Absolutely. ASCII was a godsend at the time and I take pains to make this clear in the proposal docs. This is a _hindsight_ refactoring.
>Someone thinking that they're going to make oodles of money from some
>supposedly new-and-improved proprietary encoding "standard" that discards
>five-plus decades of legacy intellectual and economic investment, is
>pursuing a fool's errand.
Ha ha, I don't intend to even try to make any money from this. Other objectives.
Though, I'd probably set up a donations channel. Just in case people like it.
> Even companies with resources at the level of
>Apple, Google, Microsoft, etc., aren't that arrogant, and they've
>demonstrated some pretty heavy-duty chutzpah over time. BTW, you won't be
>able to patent what apparently amounts to a lookup table, and even if you
>copyright it,
Patents and copyright are poisons that are crippling intellectual and technological progress. The original concepts were OK, but got over-extended by greed (and still getting worse.) Patents in particular have become a tool for big corporate suppression of any potential competition, while copyright is used to destroy free expression.
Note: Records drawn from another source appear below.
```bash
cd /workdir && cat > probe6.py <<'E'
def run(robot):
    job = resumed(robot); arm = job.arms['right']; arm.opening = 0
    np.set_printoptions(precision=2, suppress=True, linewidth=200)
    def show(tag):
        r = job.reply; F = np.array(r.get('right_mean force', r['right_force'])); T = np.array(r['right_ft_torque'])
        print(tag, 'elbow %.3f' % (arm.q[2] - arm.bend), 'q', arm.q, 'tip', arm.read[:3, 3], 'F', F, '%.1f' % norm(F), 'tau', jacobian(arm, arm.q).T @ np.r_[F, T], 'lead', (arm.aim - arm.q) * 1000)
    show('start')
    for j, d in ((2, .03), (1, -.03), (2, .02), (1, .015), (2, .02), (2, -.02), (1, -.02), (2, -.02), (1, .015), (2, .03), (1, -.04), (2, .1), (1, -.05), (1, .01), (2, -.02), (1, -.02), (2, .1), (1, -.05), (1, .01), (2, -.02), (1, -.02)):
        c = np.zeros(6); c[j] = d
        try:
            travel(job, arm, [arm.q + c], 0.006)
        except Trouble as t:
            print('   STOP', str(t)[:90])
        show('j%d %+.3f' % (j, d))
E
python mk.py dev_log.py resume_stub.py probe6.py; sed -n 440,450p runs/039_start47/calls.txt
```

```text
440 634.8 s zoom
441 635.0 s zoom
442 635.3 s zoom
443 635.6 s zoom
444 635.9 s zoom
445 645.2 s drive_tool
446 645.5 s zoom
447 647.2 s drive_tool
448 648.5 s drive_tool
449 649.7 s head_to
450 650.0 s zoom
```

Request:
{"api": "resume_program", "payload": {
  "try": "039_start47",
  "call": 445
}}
The entire DRM/copyright legal framework should be nullified.
This project will be intentionally copyright and patent excluding. Freeware, published, open source, open hardware, etc. Just a conformance symbol, which certifies (among other things) that _nothing_ in the systems & software is under any kind of DRM restriction. People buy or build such a system, they own it entirely.
This is why I can't mention details or coined terminology now.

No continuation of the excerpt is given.